L’Enlèvement au Sérail finit sa tournée par un voyage à Reims
Si la violence des passions de cette intrigue se cache pudiquement sous un voile de musique gracieuse et légère, la mise en scène tente ici de rendre son immédiateté par une transposition. Nous ne sommes plus dans l’Ispahan parfumé des Lettres Persanes, ni l’Alger sulfureux d’Angélique et le Sultan, mais à Vienne, en Autriche, dans les années 1930 avec l’atmosphère potentiellement étouffante et dangereuse d’un Cabaret sur arrière-fond de révolte politique, avec également des chorégraphies et danses joyeuses.
Ici, les Espagnols parlent espagnol (et allemand et italien), les Anglais parlent anglais (et allemand), et les Turcs parlent toutes les langues y compris la leur : un délice pour les spectateurs polyglottes, de constants "yo-yos" vers les sur-titres pour les autres et une grande complexité pour le jeune public, dans cette œuvre à moitié sans musique. Seul le Pasha parle français. Ces très rares moments dans la langue de Molière, récités de façon experte par le comédien Stéphane Mercoyrol, sont comme une petite récompense bien méritée. Dans ce Sprechrolle, rôle parlé, libéré des contraintes de la musique, Mercoyrol fait résonner toutes les langues comme si elles lui étaient maternelles, et à travers son souffle, par son corps qu'il maîtrise comme un acrobate de cirque, tout le drame paraît en lui profond et vrai, en contraste avec les artifices de la musique chantée qui l’entoure.
Katharine Dain, la vedette de la soirée dans le rôle de Konstanze, voluptueuse, vulnérable, expressive et radieuse dans sa robe rouge, chante presque toujours sur un ton bien frêle sur tout l’ambitus, sauf dans les notes suraiguës de son premier air, Ach ich liebte. Là, soudain, des diamants rebondissent dans la salle. La chanteuse n’est pourtant pas gâtée par la mise en scène, lorsqu'elle doit déployer son art les yeux bandés, enfermée dans une étroite cage alors que les "clients du cabaret" et leurs cigares remplissent la scène et la salle de nuages de fumée étouffant sa voix presque jusqu'au chuchotement.

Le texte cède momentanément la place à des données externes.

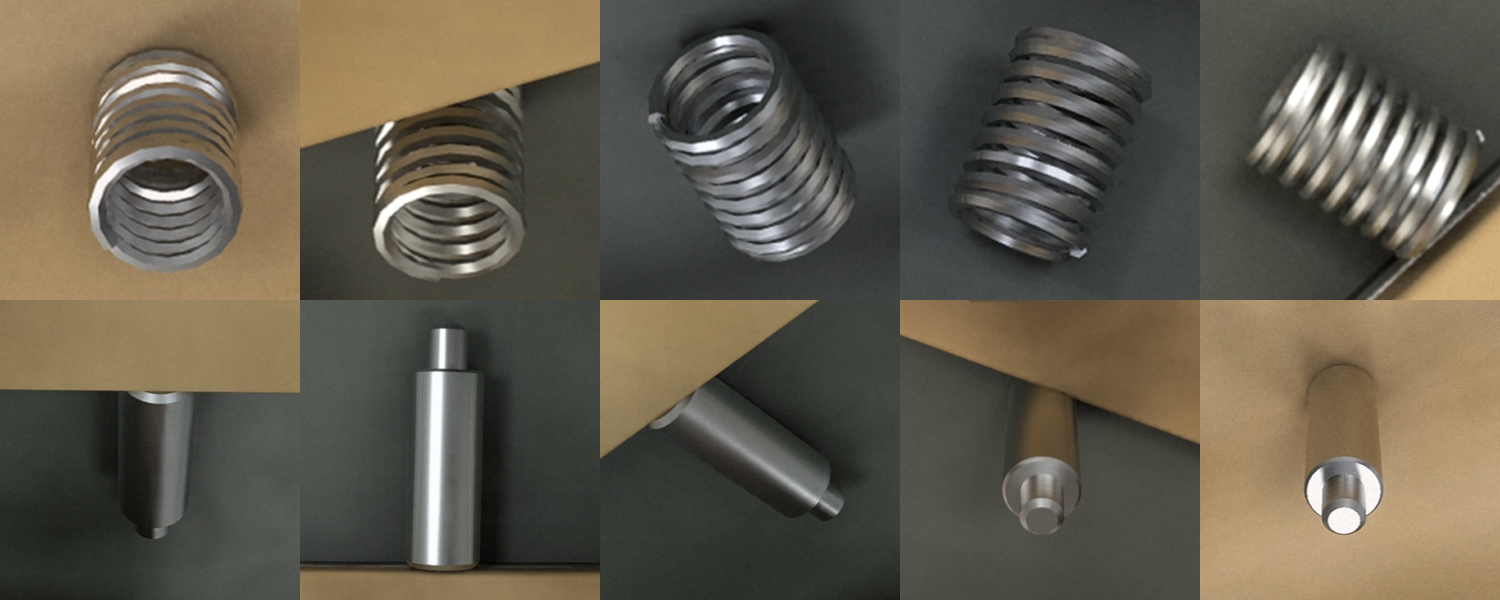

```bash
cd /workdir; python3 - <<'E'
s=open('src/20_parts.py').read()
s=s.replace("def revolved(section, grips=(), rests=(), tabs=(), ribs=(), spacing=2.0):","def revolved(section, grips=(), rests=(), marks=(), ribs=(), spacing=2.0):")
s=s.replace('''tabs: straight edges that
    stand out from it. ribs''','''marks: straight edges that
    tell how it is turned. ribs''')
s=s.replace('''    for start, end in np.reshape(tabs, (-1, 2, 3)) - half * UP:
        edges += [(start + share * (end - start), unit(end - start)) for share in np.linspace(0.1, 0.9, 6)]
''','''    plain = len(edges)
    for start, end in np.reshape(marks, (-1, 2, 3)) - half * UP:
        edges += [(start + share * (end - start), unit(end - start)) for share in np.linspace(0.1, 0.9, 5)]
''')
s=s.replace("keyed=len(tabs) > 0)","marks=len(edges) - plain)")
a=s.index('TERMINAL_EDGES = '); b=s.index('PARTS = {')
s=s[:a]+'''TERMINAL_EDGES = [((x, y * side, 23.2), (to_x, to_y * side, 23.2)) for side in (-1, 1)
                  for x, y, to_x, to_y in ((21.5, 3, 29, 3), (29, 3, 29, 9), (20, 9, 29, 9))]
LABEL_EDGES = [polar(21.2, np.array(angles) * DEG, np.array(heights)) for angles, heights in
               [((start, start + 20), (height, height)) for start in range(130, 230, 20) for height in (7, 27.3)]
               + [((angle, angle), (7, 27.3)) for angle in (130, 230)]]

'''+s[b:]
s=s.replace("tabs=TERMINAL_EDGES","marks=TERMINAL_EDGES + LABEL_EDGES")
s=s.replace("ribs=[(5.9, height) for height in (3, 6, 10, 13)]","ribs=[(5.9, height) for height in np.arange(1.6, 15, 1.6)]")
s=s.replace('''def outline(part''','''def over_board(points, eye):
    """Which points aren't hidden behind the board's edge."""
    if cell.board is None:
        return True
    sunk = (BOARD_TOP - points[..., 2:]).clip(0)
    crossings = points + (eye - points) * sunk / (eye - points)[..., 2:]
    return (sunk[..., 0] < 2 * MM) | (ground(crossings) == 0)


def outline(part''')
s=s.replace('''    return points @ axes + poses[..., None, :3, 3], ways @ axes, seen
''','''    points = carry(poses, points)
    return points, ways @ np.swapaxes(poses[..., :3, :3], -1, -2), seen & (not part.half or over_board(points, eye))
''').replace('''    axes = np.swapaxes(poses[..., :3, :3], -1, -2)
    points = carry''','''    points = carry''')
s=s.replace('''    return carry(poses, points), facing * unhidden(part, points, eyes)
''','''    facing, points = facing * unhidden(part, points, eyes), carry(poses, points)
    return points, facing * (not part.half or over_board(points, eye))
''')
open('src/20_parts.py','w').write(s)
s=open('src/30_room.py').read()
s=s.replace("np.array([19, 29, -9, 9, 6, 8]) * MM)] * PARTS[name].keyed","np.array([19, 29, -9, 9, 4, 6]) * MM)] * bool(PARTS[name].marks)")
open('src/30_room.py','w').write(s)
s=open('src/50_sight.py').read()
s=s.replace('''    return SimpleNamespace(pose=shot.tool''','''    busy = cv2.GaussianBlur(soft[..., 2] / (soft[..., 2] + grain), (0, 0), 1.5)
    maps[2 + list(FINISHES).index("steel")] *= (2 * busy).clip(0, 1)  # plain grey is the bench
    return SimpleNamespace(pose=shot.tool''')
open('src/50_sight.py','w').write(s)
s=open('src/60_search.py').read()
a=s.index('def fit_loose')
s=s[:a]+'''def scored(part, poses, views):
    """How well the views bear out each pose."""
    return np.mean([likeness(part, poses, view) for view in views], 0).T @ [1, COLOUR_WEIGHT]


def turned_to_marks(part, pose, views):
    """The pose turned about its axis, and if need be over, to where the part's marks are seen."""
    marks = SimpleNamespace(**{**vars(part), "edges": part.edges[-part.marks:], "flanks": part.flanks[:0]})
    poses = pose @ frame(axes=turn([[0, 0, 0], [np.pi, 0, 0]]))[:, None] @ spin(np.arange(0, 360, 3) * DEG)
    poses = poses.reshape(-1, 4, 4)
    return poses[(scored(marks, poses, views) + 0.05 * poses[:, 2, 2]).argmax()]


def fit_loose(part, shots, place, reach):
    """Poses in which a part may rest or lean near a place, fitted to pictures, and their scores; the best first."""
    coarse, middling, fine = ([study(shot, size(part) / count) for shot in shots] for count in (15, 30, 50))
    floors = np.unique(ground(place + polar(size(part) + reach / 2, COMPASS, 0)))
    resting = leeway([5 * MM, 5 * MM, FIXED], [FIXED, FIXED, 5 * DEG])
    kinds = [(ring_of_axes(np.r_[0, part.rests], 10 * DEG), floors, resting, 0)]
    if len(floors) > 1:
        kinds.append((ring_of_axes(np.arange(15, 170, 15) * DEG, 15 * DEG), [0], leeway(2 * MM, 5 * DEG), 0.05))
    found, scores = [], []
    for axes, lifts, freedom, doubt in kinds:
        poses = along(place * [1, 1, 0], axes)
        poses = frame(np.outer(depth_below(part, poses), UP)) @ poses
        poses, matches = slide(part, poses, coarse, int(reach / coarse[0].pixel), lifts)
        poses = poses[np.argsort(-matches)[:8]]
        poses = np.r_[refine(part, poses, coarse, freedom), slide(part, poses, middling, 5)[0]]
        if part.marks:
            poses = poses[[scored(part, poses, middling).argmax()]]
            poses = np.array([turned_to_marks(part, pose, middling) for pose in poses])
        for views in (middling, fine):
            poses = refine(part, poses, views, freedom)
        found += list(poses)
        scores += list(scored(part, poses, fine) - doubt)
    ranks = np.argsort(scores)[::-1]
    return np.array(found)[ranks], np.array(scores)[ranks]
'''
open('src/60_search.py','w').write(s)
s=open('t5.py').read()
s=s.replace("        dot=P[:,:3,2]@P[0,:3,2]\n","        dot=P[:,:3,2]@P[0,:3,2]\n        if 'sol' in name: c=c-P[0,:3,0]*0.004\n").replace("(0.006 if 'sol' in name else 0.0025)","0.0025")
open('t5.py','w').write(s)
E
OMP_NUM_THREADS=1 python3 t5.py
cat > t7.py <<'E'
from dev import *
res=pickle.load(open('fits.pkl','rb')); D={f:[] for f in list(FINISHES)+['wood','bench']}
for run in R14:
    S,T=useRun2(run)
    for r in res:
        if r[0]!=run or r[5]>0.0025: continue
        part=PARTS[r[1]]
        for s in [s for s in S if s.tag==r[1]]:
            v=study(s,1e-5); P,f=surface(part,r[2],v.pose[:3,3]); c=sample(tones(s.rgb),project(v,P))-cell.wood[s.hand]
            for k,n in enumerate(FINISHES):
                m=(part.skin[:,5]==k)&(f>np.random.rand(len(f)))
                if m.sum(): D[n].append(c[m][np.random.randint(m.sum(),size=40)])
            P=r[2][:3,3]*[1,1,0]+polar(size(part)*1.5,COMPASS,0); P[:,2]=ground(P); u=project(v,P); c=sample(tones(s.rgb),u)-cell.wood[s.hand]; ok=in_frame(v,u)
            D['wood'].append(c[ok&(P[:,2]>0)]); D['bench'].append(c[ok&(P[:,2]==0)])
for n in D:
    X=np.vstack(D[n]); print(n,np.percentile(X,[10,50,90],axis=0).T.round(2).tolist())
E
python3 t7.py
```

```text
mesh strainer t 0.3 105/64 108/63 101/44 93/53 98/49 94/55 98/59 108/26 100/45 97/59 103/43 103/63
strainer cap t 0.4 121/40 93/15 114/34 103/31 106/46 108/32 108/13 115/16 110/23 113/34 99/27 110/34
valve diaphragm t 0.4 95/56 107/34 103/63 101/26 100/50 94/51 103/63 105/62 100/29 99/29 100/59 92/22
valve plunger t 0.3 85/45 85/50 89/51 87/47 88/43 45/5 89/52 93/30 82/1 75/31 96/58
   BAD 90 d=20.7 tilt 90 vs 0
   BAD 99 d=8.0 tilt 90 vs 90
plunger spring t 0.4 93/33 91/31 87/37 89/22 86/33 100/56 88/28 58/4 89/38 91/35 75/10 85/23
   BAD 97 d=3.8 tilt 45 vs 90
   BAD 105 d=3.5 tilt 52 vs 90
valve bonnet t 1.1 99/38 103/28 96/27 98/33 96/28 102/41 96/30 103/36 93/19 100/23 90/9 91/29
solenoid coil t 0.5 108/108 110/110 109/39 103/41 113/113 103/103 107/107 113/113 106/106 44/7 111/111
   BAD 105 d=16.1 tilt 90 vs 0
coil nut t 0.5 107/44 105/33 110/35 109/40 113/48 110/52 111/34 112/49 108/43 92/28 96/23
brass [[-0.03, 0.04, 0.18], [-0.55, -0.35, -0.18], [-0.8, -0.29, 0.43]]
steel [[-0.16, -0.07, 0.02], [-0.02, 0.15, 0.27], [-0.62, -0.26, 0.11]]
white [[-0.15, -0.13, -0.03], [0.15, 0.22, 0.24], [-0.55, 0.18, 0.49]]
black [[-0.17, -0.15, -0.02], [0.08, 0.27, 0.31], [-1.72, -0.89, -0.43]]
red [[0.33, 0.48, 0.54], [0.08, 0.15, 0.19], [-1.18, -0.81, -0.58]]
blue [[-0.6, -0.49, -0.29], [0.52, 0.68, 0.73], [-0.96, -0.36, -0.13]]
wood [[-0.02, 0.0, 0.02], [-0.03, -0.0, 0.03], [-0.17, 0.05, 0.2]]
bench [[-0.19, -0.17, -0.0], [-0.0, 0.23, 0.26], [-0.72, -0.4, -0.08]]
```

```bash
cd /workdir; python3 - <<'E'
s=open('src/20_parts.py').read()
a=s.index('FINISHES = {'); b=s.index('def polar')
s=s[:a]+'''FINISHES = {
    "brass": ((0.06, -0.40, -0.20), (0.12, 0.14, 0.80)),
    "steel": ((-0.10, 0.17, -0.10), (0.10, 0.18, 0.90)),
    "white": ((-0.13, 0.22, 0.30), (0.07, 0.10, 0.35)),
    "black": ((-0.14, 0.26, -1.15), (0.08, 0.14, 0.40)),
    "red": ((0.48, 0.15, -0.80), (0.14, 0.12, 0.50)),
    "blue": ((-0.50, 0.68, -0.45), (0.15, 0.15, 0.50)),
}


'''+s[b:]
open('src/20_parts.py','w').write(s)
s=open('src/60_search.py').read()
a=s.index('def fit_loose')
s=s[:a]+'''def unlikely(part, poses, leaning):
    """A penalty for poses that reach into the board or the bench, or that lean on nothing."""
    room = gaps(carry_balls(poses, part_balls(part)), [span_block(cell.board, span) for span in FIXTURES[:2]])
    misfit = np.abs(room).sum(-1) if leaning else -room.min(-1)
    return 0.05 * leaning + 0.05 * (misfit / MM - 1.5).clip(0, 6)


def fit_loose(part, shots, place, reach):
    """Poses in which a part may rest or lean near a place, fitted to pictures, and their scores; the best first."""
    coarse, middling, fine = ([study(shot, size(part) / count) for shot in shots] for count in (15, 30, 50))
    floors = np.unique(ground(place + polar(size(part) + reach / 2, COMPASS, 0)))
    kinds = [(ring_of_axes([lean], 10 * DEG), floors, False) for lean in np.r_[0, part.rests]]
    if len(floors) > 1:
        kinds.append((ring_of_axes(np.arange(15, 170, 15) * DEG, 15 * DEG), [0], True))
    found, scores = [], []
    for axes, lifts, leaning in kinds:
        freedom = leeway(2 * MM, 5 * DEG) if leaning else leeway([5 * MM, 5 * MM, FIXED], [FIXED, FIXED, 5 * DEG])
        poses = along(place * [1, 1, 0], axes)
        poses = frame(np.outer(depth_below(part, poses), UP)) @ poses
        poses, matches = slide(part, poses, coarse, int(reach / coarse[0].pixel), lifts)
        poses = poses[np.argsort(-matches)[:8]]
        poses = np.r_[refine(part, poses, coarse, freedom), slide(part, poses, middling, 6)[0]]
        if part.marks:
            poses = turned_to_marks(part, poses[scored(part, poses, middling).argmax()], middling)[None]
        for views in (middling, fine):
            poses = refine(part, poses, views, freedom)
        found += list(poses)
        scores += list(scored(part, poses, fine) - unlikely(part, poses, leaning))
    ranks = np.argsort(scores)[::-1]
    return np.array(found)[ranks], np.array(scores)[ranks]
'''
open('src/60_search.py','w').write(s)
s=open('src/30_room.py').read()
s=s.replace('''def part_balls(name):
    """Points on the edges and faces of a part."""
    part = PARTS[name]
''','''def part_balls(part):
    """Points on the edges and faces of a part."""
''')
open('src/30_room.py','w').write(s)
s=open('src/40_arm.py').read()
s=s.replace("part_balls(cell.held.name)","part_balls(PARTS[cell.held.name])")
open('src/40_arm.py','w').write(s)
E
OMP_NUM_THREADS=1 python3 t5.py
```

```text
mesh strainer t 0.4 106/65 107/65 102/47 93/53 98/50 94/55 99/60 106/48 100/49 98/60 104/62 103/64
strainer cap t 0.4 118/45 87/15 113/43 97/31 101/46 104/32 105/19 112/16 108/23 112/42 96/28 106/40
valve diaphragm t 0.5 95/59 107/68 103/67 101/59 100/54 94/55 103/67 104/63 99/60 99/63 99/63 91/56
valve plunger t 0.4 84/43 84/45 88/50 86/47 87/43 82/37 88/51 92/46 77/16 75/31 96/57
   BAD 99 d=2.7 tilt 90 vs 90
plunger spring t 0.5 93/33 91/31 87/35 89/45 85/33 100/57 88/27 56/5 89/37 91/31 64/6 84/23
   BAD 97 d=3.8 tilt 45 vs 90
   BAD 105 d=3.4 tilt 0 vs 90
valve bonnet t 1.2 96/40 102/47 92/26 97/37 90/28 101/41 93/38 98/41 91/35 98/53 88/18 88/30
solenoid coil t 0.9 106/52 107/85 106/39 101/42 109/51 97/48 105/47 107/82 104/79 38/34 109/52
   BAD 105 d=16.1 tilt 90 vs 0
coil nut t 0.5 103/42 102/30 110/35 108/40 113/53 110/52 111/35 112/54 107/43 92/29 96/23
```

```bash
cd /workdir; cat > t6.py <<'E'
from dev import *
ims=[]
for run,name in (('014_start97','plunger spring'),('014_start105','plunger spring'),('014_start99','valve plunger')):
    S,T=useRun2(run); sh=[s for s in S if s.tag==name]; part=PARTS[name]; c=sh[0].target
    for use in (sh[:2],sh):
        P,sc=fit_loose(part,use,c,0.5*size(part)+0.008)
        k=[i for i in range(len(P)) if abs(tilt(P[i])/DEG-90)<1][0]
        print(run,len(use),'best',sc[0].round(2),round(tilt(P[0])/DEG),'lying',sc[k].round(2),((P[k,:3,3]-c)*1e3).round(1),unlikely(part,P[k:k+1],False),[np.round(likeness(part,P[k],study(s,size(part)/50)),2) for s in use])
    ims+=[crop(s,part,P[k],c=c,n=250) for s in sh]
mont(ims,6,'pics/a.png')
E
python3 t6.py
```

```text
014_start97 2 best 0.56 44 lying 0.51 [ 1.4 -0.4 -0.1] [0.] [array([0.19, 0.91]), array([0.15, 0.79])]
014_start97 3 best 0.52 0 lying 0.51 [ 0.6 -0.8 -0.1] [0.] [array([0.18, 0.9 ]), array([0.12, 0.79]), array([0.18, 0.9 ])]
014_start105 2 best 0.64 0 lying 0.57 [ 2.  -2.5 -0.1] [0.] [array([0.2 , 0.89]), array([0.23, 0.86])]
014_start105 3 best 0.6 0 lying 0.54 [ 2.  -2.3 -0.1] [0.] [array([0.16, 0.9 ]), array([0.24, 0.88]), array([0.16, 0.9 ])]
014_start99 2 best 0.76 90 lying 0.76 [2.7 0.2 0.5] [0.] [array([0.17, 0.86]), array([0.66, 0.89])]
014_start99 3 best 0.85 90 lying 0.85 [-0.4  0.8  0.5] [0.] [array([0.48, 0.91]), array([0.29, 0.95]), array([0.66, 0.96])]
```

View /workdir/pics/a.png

Son expression musicale est pourtant constamment remplie d’une émotion sincère et, même sur un fil de voix, les vocalises sont justes.
Elisa Cenni, électrique dans le rôle de Blonde, (ou Blondchen), énergique et confiante dans sa perruque bleue et mini-jupe, leste comme une ballerine en bottines aux talons hauts, commande l’énergie de toute la scène. Elle chante "Durch Zärtlichkeit und Schmeicheln" (Par tendresse et flatteries) en dansant avec les hanches, ce qui souligne joliment la musique. Elle appuie solidement sa voix, qui reste finement focalisée, au prix d’être un peu serrée dans les aigus.
Jeune ténor malgache, Blaise Rantoanina chante le rôle de Belmont d’une voix très légère, avec souplesse et douceur, sincérité et une grande expressivité musicale. Il lui manque encore le développement de tous les résonateurs pour un son plus projeté, plus appuyé, plus vibré. Dans le rôle de Pedrillo, César Arrieta appuie en revanche solidement la voix, claire et projetée dans tous les recoins de la salle, dans le chant comme dans le dialogue, en allemand, en italien comme en espagnol. Théâtralement délicieux, portant ses pantalons bouffants de Turc aussi bien que la robe étincelante de diva barbue pour son duo avec Blondchen, Nils Gustén n'est vocalement pas la basse profonde requise pour le rôle d'Osmin, les graves abyssaux manquant de menace.
La direction musicale de Roberto Forés Veses est remarquée pour ses gestes expressifs. Veses semble très attentif et sensible aux chanteurs, dans le style italien : les mains et le regard levés haut, il paraît diriger de mémoire, souplement, tout en menant des tempi énergiques, toujours vers l'avant. La fosse suit avec allégresse, notamment les soli enchanteurs du violon, du violoncelle et de la flûte.
Ce Sérail populaire se referme sur un rythme enlevé et un public ravi.